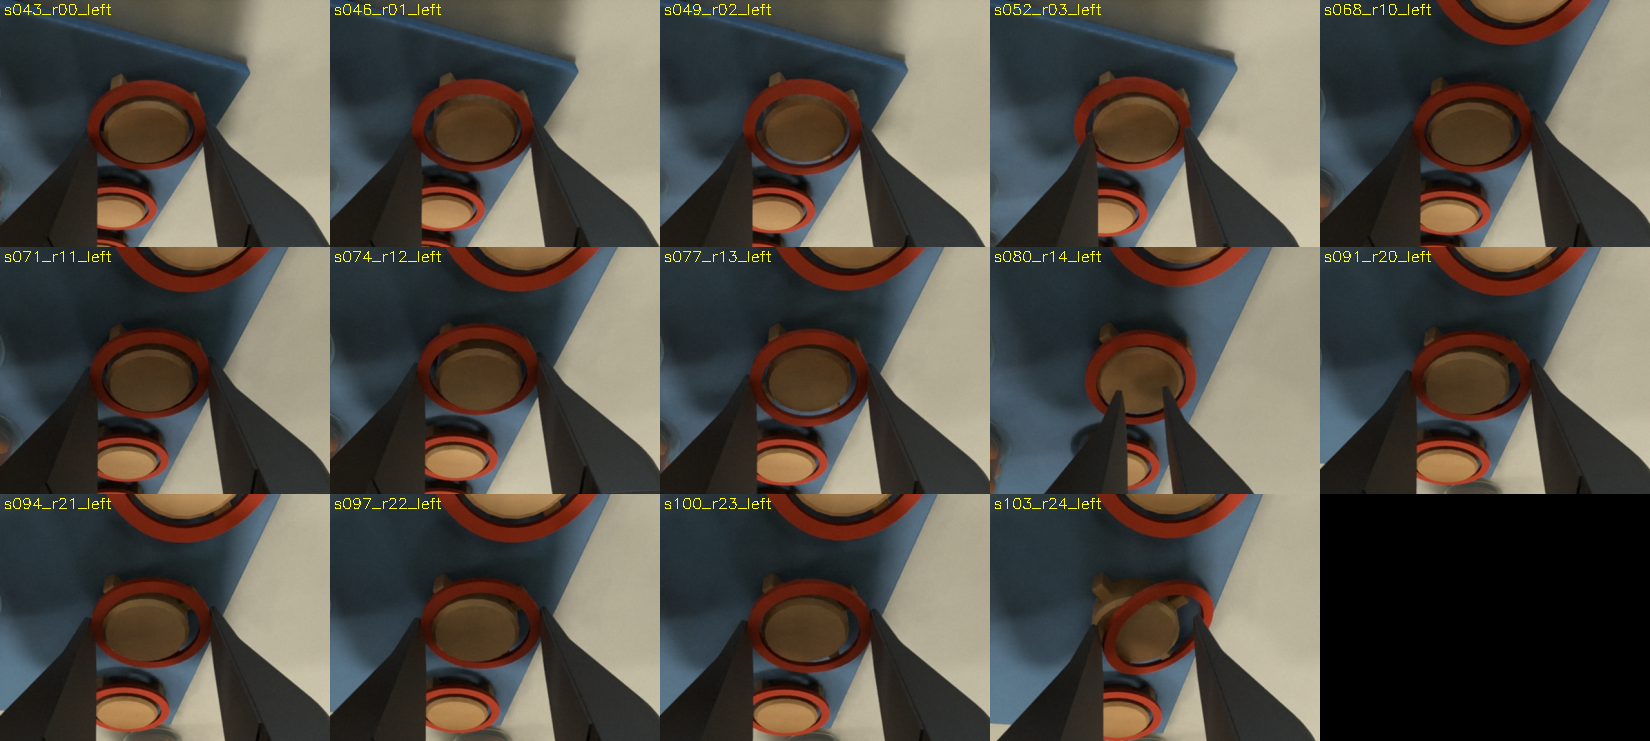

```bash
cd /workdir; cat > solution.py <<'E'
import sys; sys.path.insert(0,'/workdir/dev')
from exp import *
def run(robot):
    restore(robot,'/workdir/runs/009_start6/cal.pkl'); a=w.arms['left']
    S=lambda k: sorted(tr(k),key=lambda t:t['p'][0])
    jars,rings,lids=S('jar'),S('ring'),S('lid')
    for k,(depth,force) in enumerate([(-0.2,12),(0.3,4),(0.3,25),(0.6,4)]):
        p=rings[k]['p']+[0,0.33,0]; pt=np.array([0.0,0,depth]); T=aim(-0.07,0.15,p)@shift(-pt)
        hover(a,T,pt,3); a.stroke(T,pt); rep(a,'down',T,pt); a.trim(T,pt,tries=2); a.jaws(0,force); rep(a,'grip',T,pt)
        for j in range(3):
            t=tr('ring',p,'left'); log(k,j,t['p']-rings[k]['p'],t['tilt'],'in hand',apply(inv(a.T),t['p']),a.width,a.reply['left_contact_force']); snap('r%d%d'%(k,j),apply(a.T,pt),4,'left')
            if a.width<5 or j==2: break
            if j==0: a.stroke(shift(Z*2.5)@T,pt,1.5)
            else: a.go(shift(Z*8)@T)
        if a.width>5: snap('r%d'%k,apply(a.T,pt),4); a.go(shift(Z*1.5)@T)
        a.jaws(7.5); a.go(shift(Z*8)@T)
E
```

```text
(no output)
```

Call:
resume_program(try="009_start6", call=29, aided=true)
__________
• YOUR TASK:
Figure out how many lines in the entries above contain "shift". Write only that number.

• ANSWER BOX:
5